I graduated from Hack Reactor this April, the only school I know of a with similar number of instruction hours to those quoted here—about 800. Back then, the school had little brand, but I still got hired by Groupon, and not in a junior role. I was a liberal arts major.

Since that time, I've seen demand for students of later cohorts grow and grow. Some have gotten into white hot start-ups like famo.us, Google and Yahoo! offered interviews to practically the entire current graduating class. One of my friends who started right after me is leading Keychain Logistic's front-end development (YC2012). More interestingly is that while we learn Node, Meteor, Backbone and a lot of other JS-related technologies, a large number of formerly non-technical students have gone on to take roles that have little to do with JavaScript. A couple of examples I can think of off the top of my head are senior Java developer at Pandora and chief data scientist at Node Prime. I really can't emphasize strongly enough what 800 hours in 12 weeks can do in the right program.

My biggest concern with what I can see of the Omaha Code School is actually the low price tag. These schools are not commodities with roughly similar pros and cons. There is a huge variance in outcomes and if you're going to put your life on hold for months while spending all your waking time investing in a new career, it would be madness not to invest in the highest quality program you can.

1 comments

From your github stuff it seems you've been programming for much longer than a few months?...From novice to pro in 12 weeks...not likely.
I was a novice, but not a total beginner. I knew what variables, loops and functions were, but didn't know about the chrome debugger or have a good grasp on client-server programming. I had been trying and failing to get a junior front-end role for several months after transitioning from a career in foreign language education. Hack Reactor was literally life changing for me.

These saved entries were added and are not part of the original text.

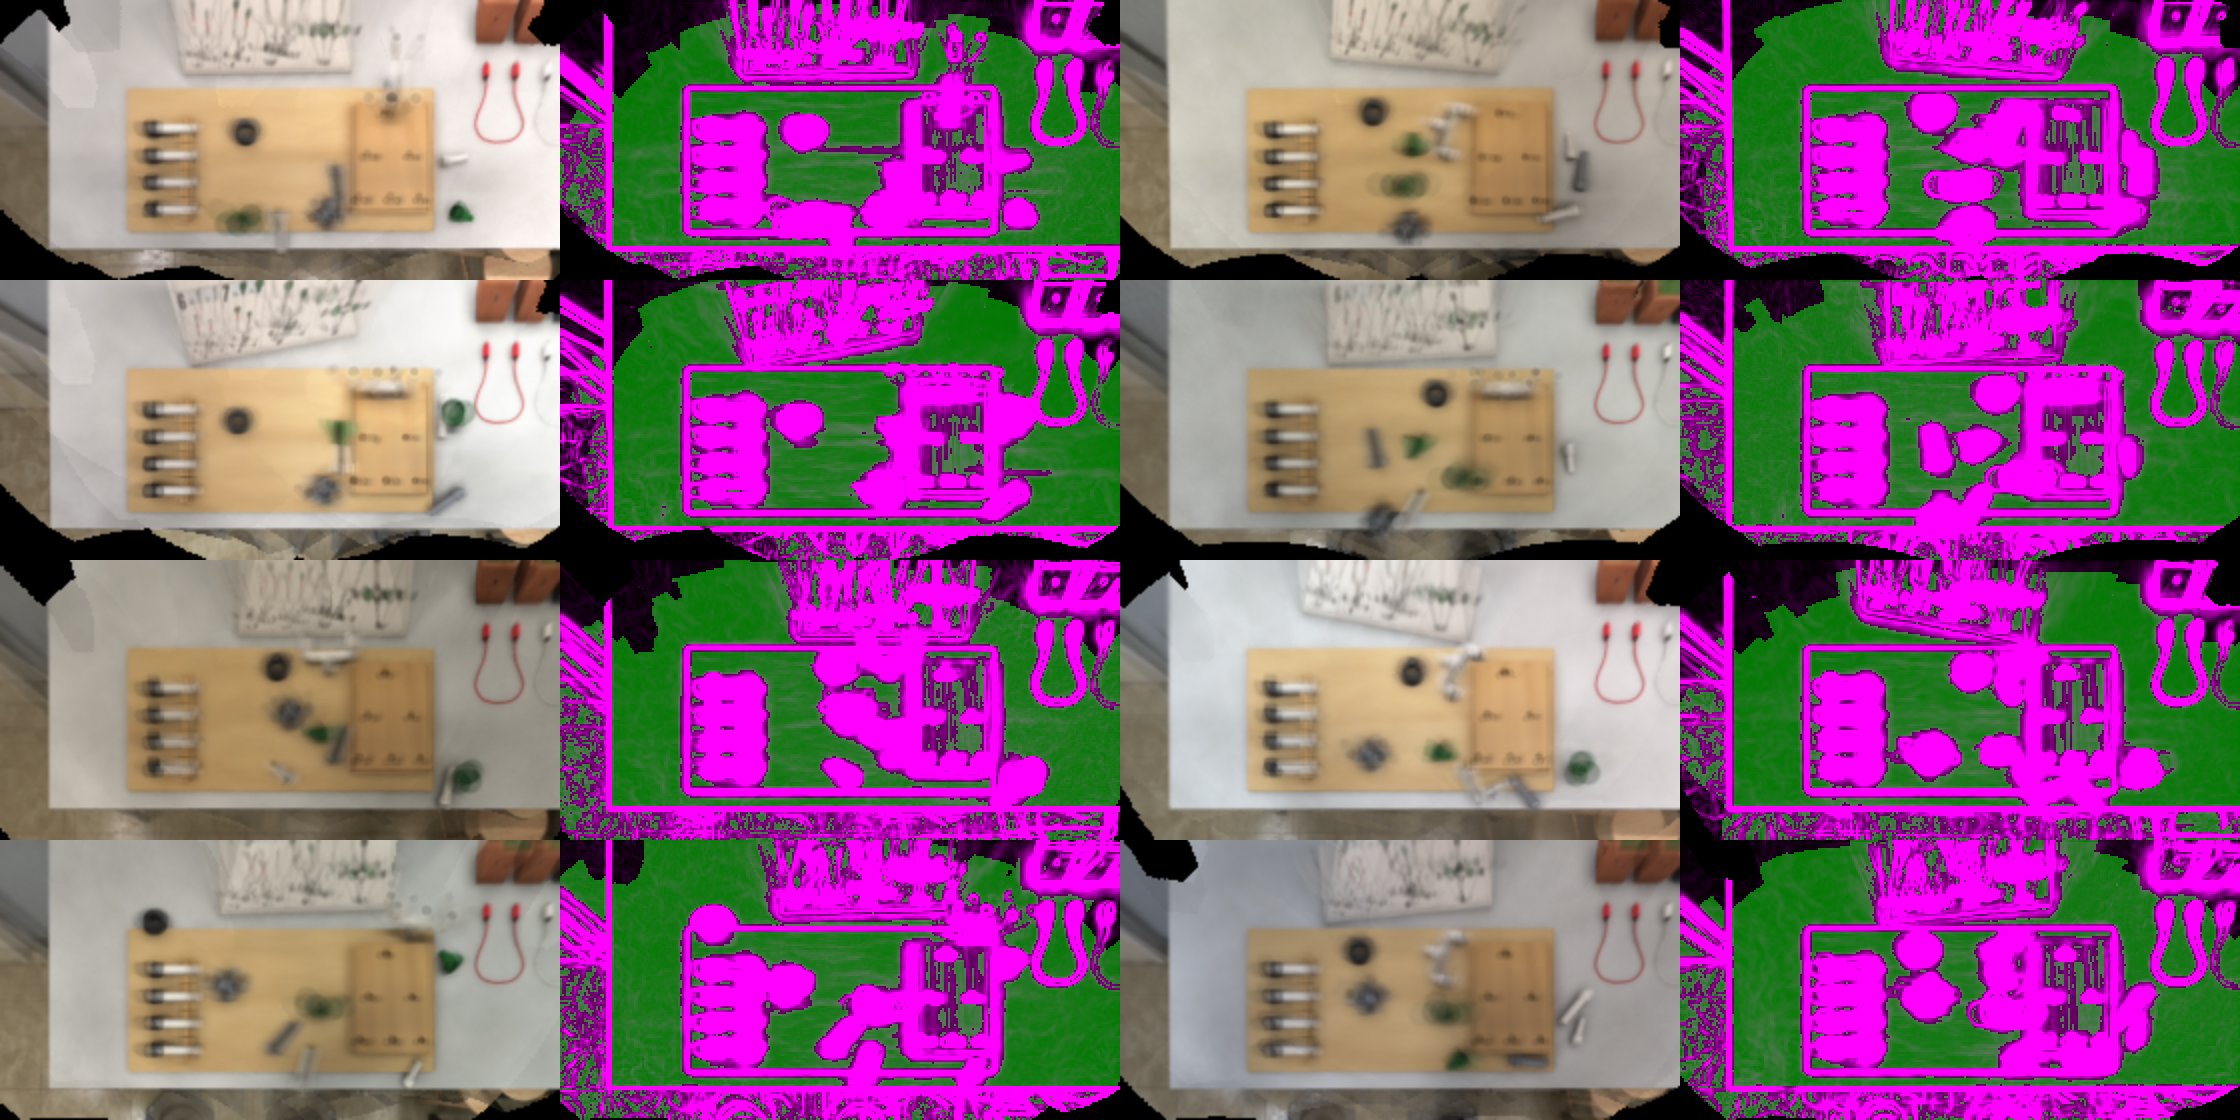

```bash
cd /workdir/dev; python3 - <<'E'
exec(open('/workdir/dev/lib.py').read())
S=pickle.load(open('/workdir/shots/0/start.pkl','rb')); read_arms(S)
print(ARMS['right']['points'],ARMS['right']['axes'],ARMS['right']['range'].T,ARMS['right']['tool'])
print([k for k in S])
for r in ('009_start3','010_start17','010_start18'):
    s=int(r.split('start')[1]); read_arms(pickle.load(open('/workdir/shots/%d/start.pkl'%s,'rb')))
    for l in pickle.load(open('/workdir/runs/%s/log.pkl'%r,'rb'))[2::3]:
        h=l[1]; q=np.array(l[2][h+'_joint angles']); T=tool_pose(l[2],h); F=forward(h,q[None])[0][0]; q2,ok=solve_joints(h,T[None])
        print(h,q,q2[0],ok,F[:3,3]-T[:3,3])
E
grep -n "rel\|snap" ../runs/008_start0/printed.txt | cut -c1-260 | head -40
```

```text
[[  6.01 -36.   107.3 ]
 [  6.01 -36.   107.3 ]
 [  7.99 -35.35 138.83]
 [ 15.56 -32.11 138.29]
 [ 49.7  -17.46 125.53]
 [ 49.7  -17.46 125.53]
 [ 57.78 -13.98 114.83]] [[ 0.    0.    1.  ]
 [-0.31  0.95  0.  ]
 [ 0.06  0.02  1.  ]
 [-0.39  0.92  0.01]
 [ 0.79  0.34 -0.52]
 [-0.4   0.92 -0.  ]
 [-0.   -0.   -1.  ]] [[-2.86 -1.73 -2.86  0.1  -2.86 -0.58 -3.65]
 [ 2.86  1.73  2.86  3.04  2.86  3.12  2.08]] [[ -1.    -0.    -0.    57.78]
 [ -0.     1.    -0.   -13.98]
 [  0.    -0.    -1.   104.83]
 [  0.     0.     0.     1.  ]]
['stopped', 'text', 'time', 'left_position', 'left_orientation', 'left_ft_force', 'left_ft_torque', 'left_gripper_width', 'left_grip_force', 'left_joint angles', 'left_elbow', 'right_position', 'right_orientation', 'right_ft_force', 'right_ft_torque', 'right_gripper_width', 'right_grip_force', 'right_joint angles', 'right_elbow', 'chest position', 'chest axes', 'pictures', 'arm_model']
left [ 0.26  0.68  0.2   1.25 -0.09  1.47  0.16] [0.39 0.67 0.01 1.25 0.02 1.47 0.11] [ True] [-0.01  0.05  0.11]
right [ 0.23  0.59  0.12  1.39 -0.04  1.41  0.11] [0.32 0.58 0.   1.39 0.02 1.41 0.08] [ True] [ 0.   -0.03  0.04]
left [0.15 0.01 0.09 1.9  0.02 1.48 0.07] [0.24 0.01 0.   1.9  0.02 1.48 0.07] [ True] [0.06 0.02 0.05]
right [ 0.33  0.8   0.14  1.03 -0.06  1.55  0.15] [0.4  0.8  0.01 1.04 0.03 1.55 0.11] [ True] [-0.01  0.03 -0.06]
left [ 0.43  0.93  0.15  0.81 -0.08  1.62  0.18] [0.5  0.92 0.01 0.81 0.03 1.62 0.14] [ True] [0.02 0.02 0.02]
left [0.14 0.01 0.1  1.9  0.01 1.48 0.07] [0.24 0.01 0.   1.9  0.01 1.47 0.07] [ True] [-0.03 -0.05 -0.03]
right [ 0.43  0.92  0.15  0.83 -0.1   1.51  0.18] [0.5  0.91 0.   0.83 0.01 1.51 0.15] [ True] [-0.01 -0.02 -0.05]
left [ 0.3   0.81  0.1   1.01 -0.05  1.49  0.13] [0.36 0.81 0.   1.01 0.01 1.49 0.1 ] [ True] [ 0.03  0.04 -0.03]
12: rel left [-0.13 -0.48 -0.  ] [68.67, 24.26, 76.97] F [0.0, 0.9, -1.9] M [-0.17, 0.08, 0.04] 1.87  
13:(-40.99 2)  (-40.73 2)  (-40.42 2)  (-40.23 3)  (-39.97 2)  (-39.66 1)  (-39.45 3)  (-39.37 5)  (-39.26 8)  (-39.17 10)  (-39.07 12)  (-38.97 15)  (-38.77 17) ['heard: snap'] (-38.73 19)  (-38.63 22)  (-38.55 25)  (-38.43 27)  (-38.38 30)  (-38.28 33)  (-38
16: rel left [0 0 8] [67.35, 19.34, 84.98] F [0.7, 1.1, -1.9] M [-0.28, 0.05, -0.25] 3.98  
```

My friend Howard, a high school drop-out from London, came into class with virtually no programming background at all. Here's his github https://github.com/cheeseen. He contracts for Google labs now. Like the school in the post HR now has a pre-course curriculum (with online help) to get people up to the point where they can make a simple chat app before the first day of class, so students get a bit further than my class did.

It really saddens me to see such negative default assumptions, but if you're that skeptical, you can look through every single graduate of the program up through class 3, their LinkedIn profiles and their github profiles here: http://www.hackreactor.com/engineers/. You really can't find that level of transparency from any other school I know of.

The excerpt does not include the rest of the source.